En ce qui concerne les bonnes pratiques en la matière, citons le « Projet Vitoria-Gasteiz Ville Éducatrice ». Un projet qui incarne l’engagement de la Ville de Vitoria-Gasteiz à construire un environnement capable de relever collectivement les grands défis de l’éducation dans notre ville et d’agir intentionnellement pour accroître la cohésion sociale en agissant sur les inégalités et en favorisant l’égalité entre les personnes et entre les différents quartiers de la ville.
En outre, la ville est actuellement à la tête du REVE et accueillera bientôt la XVe Rencontre du Réseau, qui met l’accent sur la consolidation d’une ville éducatrice. Que représentent pour la ville l’organisation et l’accueil de cet événement ? Qu’espérez-vous que les déléguées participantes et les délégués participants rapportent à leurs municipalités respectives ?
Nous avons assumé la coordination du REVE, au cours de cette période 2020-2022, avec l’engagement et la certitude qu’il n’est possible de construire la Ville Éducatrice qu’à partir de la coopération entre les différents agents impliqués, et avec une attitude d’apprentissage et de collaboration avec d’autres villes qui partagent les mêmes objectifs.
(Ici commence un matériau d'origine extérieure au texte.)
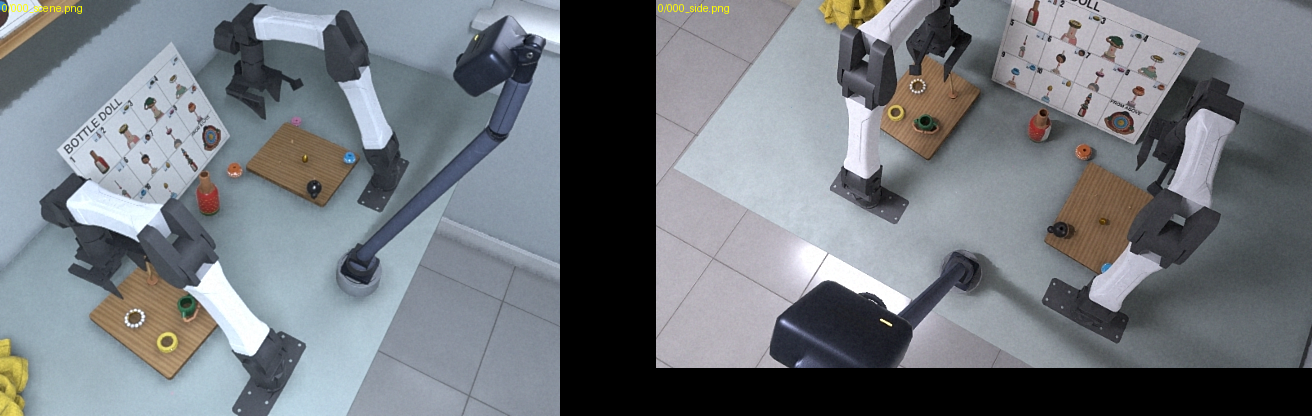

Pour cette raison, la XVe Rencontre représente, d’une part, un espace de rencontre entre les différents agents socio-éducatifs de la ville et d’autres provenant des villes adhérentes au REVE. Et, d’autre part, l’occasion pour la Ville de Vitoria-Gasteiz de pouvoir montrer aux citoyens son engagement envers les politiques éducatives municipales et la consolidation de notre municipalité en tant que Ville Éducatrice. Pour toutes ces raisons, c’est un grand honneur pour Vitoria-Gasteiz de pouvoir accueillir les villes membres du REVE.